On the downside, Equities Growth (-5.97%) was the worst performer. The strategy was hit hard by the continued sell-off in high-duration stocks and risk-off sentiment, particularly in U.S. tech and consumer sectors.

Credit Carry (-3.36%) struggled as credit spreads widened, undermining carry-based exposures in both investment-grade and high-yield credit.

Credit Momentum (-2.96%) and Credit Value (-2.32%) also posted losses, reflecting broad-based underperformance in corporate bonds relative to government debt.

FX Momentum (-2.13%) faced difficulties as lack of directional trends and short-term reversals in currency markets undercut trend-following models.

 

Performance by Bucket

Liquidity (0.35%) was the best-performing bucket in March, supported by resilient execution in both equity and rates markets. These strategies benefitted from reduced transaction costs and a rotation into liquid assets.

Factor (0.10%) strategies were slightly positive, with strength in equity value and low volatility offsetting losses in growth and quality exposures.

Value (-0.22%) delivered flat to modestly negative returns overall. While equity value outperformed, credit and FX value strategies underperformed due to sector-specific stress.

Hedging (-0.22%) and Carry (-0.36%) both posted slight losses. Carry strategies suffered from wider spreads in credit and rates, while hedging strategies were challenged by the timing and magnitude of volatility spikes.

Momentum (-1.32%) was the weakest performing bucket. Losses were concentrated in FX and credit momentum strategies, as choppy trading and weak follow-through hurt trend signals across asset classes.



Performance by Asset Class

Rates (0.67%) outperformed all other asset classes, aided by strong performance in liquidity-based strategies and a rally in U.S. Treasuries that helped directional rate strategies.

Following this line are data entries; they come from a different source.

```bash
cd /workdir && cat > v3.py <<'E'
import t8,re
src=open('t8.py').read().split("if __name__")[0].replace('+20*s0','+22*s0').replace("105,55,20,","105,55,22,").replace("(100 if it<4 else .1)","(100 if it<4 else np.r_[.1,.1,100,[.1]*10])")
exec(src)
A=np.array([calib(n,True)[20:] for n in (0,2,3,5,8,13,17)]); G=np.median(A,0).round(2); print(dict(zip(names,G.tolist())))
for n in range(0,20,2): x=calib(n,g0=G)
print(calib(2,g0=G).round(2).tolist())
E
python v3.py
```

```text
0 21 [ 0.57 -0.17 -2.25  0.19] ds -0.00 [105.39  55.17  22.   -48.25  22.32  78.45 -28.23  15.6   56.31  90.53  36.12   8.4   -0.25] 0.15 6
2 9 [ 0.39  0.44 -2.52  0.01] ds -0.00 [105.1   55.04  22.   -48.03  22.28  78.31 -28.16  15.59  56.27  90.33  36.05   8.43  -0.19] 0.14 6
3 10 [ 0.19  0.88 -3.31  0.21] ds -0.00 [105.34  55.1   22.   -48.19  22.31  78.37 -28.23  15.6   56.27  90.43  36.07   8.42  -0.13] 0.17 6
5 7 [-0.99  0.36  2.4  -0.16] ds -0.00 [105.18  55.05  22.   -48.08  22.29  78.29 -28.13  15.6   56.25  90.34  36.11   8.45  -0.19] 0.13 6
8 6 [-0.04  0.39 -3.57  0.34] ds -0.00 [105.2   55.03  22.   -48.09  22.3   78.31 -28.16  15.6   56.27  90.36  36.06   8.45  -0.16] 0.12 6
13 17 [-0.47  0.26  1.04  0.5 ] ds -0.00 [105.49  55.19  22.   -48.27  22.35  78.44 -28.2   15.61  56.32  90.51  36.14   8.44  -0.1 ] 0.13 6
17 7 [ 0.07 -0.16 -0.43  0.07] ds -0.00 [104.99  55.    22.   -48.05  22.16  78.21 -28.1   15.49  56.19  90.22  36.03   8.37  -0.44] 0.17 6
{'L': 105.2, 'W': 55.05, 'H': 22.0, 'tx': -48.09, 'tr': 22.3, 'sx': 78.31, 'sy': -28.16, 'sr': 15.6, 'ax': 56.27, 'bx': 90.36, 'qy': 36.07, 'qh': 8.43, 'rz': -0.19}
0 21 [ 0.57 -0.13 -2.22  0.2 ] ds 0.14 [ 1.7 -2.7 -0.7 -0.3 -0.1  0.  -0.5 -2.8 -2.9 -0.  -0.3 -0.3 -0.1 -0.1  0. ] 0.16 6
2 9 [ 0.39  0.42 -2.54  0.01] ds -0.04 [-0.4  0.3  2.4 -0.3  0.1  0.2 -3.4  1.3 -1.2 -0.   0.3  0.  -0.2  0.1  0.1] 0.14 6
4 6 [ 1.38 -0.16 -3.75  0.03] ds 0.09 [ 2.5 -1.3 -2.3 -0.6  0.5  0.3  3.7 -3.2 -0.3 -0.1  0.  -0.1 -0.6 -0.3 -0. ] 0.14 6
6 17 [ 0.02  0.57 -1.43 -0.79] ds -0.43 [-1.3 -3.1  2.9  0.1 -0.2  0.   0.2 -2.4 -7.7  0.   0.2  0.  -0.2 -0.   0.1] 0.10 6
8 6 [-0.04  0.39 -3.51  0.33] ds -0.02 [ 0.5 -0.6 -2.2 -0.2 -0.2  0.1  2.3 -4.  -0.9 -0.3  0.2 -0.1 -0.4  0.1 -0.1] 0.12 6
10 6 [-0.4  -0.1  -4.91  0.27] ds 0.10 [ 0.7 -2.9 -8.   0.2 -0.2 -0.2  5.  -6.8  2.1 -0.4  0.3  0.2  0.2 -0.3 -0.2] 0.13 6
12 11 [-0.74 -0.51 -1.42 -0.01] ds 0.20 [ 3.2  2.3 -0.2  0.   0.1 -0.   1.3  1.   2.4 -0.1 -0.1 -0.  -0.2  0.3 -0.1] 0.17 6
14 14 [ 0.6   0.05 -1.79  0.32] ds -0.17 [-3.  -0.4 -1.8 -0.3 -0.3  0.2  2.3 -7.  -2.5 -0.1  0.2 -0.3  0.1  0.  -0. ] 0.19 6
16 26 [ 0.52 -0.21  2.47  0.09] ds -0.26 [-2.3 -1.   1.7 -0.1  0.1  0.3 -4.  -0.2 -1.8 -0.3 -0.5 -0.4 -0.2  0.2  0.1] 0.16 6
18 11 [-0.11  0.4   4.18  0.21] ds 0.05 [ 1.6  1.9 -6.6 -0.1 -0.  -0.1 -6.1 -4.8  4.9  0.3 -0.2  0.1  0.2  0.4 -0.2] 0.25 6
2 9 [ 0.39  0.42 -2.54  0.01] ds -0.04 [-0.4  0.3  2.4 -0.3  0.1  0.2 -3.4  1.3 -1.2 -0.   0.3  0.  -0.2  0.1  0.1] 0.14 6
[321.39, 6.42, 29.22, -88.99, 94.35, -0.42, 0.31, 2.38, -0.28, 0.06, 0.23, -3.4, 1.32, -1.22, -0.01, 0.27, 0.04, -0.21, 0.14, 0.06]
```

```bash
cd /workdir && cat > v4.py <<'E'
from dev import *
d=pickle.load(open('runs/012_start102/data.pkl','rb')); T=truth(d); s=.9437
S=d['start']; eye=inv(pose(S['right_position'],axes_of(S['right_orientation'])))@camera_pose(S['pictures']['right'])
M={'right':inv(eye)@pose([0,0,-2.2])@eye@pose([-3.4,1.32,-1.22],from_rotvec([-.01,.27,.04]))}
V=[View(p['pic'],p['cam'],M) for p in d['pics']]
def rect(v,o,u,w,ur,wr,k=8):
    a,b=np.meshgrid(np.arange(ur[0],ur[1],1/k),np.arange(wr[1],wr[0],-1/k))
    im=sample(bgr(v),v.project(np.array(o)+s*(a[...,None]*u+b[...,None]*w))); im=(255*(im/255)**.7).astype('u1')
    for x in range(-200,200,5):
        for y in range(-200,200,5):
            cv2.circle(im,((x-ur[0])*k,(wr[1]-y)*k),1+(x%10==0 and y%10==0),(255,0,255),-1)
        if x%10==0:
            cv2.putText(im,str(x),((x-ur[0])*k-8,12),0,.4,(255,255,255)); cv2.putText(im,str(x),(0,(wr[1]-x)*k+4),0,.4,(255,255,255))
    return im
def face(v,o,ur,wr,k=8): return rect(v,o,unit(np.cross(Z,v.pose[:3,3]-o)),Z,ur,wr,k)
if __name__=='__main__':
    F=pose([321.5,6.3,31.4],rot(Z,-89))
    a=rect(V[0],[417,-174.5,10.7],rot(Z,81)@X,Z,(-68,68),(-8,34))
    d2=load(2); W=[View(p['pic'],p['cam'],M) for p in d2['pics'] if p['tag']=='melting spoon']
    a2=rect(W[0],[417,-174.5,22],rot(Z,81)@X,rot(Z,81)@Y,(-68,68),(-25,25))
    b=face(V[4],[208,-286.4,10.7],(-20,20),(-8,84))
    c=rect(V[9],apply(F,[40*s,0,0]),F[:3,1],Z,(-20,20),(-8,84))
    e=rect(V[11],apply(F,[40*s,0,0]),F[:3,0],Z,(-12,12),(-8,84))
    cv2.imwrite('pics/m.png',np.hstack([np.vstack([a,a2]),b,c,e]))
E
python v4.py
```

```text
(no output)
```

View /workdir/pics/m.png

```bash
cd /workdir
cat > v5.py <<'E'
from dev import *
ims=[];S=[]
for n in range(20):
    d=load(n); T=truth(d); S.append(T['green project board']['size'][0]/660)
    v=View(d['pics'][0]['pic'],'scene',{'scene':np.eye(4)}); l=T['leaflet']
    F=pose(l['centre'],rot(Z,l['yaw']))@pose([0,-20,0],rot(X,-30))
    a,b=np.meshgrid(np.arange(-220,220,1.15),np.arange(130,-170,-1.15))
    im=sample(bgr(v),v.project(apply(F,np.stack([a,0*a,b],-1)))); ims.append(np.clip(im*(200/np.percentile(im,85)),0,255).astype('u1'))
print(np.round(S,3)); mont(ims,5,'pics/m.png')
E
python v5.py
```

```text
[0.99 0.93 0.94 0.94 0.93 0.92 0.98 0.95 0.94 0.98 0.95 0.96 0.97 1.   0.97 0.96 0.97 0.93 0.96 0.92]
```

FX (0.08%) was marginally positive, with FX value strategies benefitting from the weaker U.S. dollar. However, momentum-based strategies faced headwinds from inconsistent price action.

Equities (-0.19%) posted slightly negative average returns. While low volatility and liquidity strategies outperformed, these gains were not enough to offset the drag from growth and size-focused strategies.

Commodities (-0.36%) were modestly negative, reflecting choppy energy prices and a lack of persistent trends across broader commodity markets.

Credit (-2.33%) was the weakest asset class, impacted by credit spread widening and poor relative performance of corporate bonds versus government securities.

 

Detailed Insights

The risk-off rotation in March had clear implications for QIS. Defensive and liquidity-sensitive strategies outperformed, especially in equities and rates. Low volatility and value factors captured sector rotation into safer exposures, while momentum and carry strategies suffered across FX and credit due to market reversals and widening spreads.

The weaker U.S. dollar supported valuation-driven FX strategies, but choppier intra-month dynamics hurt shorter-horizon models. The rally in Treasuries supported rate-sensitive QIS, particularly liquidity and trend-following approaches, while the increase in volatility offered limited relief to hedging strategies.

 

Conclusion

March 2025 reinforced the need for flexibility within quantitative investment frameworks. With volatility rising and dispersion increasing across and within asset classes, adaptive and diversified strategies were best positioned to navigate evolving macroeconomic trends. As Q2 begins, continued uncertainty around global trade, monetary policy shifts, and credit stress remains top of mind for investors allocating to QIS.